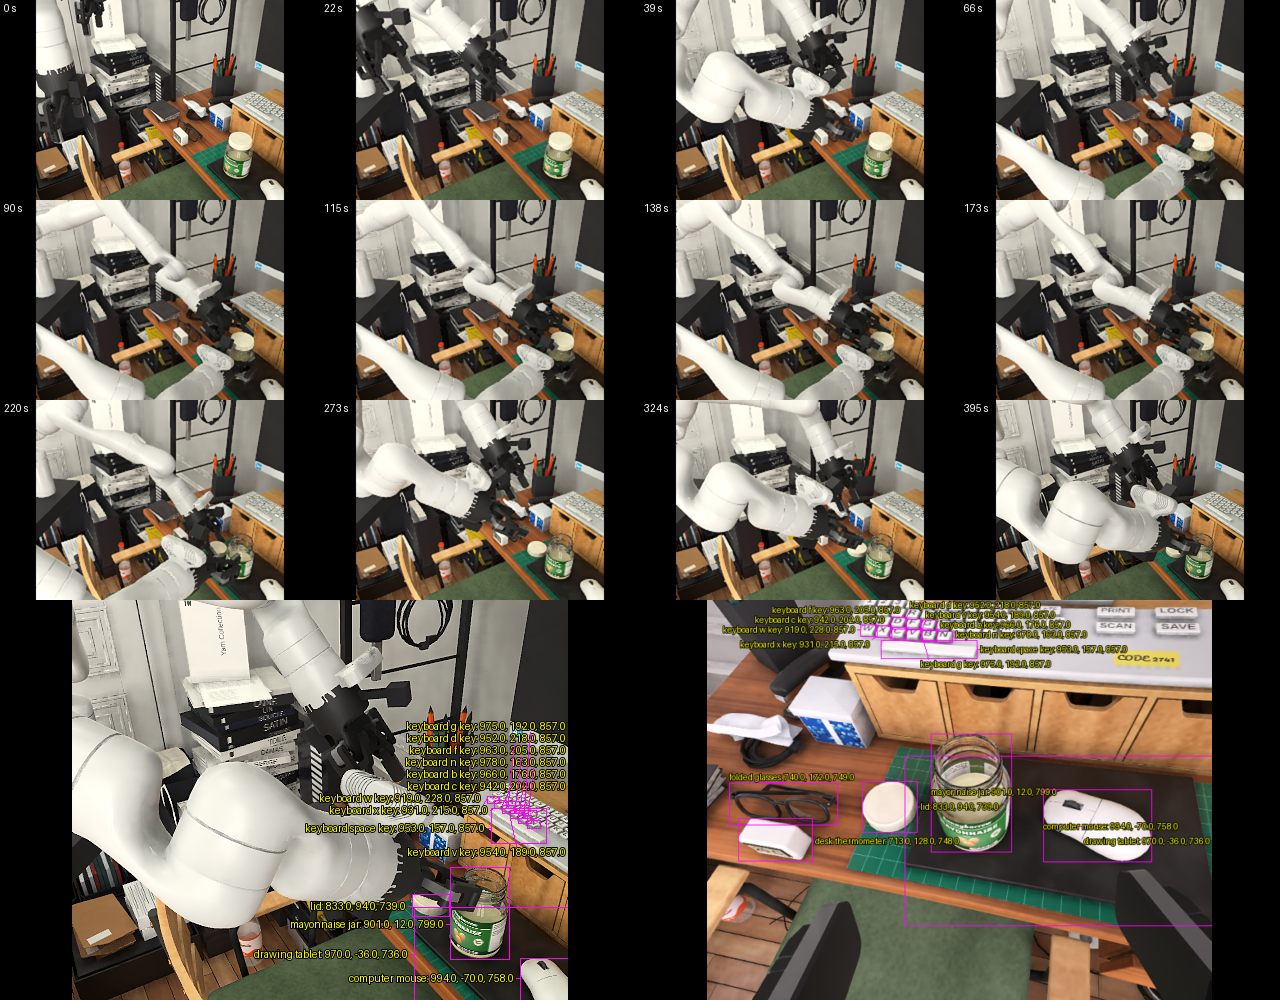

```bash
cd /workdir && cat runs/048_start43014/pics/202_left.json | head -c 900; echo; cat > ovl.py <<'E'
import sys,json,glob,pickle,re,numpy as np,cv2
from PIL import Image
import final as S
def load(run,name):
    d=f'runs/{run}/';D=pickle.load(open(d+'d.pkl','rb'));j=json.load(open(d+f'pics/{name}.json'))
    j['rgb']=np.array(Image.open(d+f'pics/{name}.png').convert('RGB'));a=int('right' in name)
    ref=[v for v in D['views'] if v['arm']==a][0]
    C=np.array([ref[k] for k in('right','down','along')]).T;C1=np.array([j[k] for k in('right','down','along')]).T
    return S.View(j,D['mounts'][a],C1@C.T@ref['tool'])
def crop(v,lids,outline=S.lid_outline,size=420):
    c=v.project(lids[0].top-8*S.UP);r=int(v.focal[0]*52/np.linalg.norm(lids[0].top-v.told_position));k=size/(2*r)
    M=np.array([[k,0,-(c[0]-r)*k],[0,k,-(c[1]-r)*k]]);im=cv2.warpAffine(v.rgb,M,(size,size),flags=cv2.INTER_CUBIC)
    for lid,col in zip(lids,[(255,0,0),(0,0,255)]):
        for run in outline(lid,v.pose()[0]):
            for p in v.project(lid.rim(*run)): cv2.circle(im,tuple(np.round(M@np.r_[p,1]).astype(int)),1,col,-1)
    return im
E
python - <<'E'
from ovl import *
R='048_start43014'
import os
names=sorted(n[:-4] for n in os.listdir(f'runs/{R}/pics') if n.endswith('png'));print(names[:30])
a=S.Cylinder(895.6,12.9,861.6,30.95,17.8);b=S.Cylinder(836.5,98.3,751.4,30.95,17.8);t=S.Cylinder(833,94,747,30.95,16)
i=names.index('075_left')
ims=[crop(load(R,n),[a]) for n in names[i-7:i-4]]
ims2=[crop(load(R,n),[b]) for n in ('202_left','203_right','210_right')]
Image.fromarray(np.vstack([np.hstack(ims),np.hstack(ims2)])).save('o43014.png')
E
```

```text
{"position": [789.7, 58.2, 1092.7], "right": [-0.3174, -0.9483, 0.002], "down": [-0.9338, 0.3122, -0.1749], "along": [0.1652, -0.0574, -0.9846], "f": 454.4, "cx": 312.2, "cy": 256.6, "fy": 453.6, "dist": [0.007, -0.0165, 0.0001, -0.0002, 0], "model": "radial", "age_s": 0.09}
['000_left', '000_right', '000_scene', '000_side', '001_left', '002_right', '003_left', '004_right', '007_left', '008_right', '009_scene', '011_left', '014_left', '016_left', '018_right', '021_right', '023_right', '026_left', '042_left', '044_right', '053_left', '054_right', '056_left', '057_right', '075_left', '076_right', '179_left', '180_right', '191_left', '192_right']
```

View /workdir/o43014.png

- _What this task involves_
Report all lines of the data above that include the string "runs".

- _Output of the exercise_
cd /workdir && cat runs/048_start43014/pics/202_left.json | head -c 900; echo; cat > ovl.py <<'E'
    d=f'runs/{run}/';D=pickle.load(open(d+'d.pkl','rb'));j=json.load(open(d+f'pics/{name}.json'))
names=sorted(n[:-4] for n in os.listdir(f'runs/{R}/pics') if n.endswith('png'));print(names[:30])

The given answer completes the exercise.